江頭亮太さんは「WEリーグの強みを探していきましたが課題が多い印象を受けました。」と振り返ります。前畑さんは参考事例を探すのに苦労しました。

「女子サッカーに関する論文も探したのですが『これだ』という成功例を海外でも見つけ出すことができなかったので、参考にできるものが少なかったです。」

JリーグとWEリーグの情報発信に差を感じた

明治大学商学部 総合学際演習の澤井和彦ゼミナールでは、以前に川崎フロンターレをはじめとするJリーグクラブの地域貢献活動の調査をしています。今回は、その経験も活かしながら進めました。

「川崎は取り組みの数も多く地域密着型クラブの中で群を抜いています。WEリーグのクラブも、より積極的にできるのではないかと強く感じました。」と、江頭さん。

Jリーグの観戦経験が多いという佐子稜真さんは、活動の数だけではなく、JリーグとWEリーグの情報発信に差を感じたと言います。

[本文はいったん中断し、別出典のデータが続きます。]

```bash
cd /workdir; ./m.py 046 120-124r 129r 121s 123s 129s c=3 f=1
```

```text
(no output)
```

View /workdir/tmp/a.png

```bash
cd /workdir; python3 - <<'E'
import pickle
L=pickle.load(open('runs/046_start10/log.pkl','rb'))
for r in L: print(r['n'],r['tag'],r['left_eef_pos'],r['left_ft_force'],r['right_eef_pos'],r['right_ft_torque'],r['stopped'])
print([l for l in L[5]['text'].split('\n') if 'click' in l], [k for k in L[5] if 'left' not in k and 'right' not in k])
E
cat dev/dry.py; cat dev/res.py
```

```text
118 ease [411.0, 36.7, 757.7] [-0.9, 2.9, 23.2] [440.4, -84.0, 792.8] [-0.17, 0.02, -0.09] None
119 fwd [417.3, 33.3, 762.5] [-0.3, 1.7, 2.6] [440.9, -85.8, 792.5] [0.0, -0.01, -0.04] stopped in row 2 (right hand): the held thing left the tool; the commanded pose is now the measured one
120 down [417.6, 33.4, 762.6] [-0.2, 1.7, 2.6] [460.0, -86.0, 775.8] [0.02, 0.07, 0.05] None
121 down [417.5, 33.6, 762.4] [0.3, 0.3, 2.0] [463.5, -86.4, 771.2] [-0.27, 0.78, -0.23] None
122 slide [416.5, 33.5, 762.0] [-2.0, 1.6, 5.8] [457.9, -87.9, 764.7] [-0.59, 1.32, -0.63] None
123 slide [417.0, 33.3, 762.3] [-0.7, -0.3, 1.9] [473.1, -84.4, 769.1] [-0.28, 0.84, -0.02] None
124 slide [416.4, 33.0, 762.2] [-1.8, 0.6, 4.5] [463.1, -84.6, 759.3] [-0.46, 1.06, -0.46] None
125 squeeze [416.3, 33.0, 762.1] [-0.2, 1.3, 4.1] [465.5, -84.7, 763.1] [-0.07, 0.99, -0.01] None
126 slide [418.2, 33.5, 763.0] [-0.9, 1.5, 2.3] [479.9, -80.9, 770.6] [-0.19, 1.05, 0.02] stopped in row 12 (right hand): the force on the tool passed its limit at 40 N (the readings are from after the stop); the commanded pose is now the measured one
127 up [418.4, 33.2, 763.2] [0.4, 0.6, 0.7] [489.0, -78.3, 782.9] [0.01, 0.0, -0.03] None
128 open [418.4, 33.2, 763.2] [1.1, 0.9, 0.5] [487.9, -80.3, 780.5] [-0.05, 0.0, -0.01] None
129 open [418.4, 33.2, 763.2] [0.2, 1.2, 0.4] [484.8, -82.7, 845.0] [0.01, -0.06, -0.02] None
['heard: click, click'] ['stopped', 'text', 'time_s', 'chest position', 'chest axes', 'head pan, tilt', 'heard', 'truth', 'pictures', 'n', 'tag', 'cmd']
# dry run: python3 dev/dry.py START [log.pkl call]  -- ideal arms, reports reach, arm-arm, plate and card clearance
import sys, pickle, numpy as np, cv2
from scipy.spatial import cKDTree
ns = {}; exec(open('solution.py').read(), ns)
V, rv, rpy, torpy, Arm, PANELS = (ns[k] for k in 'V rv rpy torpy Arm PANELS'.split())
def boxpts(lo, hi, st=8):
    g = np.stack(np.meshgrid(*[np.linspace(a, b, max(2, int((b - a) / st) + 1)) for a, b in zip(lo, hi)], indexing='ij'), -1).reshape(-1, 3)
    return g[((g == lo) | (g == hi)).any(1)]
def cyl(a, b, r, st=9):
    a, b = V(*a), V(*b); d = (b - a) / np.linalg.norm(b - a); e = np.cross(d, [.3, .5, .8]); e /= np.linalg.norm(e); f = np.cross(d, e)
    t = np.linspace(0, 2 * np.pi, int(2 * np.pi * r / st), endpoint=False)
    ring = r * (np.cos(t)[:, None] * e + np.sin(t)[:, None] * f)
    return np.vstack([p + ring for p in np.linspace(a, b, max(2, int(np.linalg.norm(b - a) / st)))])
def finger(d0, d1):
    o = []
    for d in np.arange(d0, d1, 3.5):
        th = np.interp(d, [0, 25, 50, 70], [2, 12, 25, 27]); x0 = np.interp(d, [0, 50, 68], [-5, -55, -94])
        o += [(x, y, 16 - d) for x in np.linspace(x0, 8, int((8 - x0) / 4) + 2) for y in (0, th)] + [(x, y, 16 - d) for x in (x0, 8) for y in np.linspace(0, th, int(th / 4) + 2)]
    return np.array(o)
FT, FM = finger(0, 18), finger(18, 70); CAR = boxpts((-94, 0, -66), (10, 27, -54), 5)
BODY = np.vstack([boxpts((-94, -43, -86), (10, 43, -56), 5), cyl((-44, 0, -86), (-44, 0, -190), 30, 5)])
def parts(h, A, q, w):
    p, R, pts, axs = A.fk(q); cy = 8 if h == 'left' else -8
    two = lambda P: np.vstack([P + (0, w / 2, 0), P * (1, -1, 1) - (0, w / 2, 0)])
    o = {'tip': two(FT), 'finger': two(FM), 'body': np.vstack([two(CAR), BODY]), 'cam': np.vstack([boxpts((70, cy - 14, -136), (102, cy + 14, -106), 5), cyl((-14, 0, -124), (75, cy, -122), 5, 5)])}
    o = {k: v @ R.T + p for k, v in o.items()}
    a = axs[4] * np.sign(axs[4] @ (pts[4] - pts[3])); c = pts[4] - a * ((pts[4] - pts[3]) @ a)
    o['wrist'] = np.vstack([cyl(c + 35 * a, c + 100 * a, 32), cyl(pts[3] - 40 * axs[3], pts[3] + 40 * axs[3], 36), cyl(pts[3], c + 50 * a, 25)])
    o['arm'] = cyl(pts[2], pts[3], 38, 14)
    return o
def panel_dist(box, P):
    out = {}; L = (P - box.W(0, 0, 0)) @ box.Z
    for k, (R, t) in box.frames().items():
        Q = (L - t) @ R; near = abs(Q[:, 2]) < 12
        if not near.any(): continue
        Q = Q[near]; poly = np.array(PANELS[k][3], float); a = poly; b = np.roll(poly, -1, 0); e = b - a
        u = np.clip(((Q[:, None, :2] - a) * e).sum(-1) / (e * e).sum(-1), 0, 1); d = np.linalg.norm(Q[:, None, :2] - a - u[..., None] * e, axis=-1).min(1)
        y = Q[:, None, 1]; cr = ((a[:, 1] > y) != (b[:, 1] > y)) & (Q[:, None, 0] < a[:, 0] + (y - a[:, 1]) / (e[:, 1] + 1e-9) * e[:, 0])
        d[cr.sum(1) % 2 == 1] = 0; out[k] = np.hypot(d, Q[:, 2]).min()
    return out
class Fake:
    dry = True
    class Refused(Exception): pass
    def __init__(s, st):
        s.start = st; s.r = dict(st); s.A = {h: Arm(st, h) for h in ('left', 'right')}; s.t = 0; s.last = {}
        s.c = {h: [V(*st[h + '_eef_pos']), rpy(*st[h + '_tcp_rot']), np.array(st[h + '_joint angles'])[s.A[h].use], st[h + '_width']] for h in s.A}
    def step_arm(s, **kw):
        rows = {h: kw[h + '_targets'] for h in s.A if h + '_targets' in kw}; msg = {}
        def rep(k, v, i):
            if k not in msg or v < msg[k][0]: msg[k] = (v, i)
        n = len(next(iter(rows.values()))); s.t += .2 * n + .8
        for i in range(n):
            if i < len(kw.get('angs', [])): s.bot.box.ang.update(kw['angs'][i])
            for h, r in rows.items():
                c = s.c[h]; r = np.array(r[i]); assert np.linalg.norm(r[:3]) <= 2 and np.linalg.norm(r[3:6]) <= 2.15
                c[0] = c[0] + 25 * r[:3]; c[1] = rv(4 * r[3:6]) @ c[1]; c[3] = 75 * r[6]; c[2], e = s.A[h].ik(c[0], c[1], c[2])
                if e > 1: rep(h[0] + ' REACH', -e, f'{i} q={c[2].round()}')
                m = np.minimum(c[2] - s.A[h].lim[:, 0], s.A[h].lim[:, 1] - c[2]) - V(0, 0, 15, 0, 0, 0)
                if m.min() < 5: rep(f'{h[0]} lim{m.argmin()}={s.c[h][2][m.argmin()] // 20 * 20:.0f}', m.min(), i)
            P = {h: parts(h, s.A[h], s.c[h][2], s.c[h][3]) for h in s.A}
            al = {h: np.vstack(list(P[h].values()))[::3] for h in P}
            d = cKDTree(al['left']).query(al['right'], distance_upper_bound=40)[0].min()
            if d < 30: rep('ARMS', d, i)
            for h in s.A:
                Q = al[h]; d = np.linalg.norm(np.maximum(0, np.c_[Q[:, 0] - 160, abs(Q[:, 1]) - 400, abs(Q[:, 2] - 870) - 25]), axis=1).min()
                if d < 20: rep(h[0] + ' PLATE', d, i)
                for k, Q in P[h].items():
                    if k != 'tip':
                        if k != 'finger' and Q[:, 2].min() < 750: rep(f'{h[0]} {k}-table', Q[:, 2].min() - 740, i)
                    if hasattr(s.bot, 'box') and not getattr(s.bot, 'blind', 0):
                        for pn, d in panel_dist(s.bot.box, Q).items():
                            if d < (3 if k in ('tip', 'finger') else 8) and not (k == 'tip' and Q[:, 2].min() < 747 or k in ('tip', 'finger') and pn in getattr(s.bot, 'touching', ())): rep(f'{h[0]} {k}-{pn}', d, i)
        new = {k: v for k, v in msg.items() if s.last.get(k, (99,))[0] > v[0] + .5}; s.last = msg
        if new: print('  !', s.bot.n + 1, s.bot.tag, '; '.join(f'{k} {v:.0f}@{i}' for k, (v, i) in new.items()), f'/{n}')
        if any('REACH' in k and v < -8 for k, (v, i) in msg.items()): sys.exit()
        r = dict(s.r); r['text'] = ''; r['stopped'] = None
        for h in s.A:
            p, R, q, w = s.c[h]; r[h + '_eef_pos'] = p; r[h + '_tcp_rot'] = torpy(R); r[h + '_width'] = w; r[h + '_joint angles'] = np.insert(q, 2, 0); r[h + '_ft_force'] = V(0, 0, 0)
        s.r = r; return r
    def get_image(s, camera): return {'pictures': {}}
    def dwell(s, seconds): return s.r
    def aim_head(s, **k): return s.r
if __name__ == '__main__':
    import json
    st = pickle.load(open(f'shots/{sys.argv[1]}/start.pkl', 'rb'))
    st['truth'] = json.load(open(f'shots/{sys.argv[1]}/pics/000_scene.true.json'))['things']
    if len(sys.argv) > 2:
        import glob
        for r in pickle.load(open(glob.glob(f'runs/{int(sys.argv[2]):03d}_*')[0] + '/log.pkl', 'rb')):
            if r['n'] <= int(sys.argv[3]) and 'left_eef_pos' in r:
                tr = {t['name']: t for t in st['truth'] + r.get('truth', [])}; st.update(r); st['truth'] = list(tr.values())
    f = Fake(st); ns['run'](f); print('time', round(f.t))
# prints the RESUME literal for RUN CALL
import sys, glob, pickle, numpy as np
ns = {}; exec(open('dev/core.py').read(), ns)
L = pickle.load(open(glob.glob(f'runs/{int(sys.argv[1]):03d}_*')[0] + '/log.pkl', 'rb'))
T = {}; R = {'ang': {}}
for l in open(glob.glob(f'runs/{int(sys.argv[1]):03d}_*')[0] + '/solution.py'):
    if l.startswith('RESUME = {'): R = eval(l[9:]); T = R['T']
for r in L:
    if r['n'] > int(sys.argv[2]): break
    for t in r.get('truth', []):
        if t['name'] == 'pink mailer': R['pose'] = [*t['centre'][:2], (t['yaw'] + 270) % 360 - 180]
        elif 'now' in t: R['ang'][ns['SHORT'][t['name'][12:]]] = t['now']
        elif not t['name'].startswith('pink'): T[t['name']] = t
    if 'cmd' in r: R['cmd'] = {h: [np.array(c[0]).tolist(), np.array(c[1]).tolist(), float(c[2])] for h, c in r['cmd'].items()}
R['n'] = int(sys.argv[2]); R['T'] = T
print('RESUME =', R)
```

「Jリーグ・クラブはしっかりと発信している印象が強いです。川崎フロンターレの地域貢献活動をネット検索すると、とてもたくさん表示されます。WEリーグ・クラブの場合はニュース記事で表示される数が少ないだけではなく、公式サイトでの掲載も検索結果に表示されることが少なかったです。公式サイトのトップページから、いくつもリンクを辿って探し続けないと具体的な取り組みが見つからないことも多かったです。」

佐子稜真さん

石橋瑛実さんは、取り組みの途中で意外なことに気がつきました。

「アメリカはジェンダーギャップの解消が進んでいる印象だったのですが、ついこの間まで問題があり男女代表チームの給与格差が解消されたのが2022年だということを知ることができました。また、地域貢献活動をすることで選手が憧れの的になるという事例を知ることもでき、わたしたちの提言の中に生かされました。」

石橋瑛実さん

WEリーグに関しては理念やビジョンの対象を女性に絞ている印象を受けました。だから、私たちも、対象を女性に絞った提言を議論しました。ただ、今、集客が思うように進んでいないことを考えると、中長期的な取り組みとは別に、短期の集客では、これまで女子サッカーを応援して下さった層にも力を入れても良いのかもしれないとも思います。」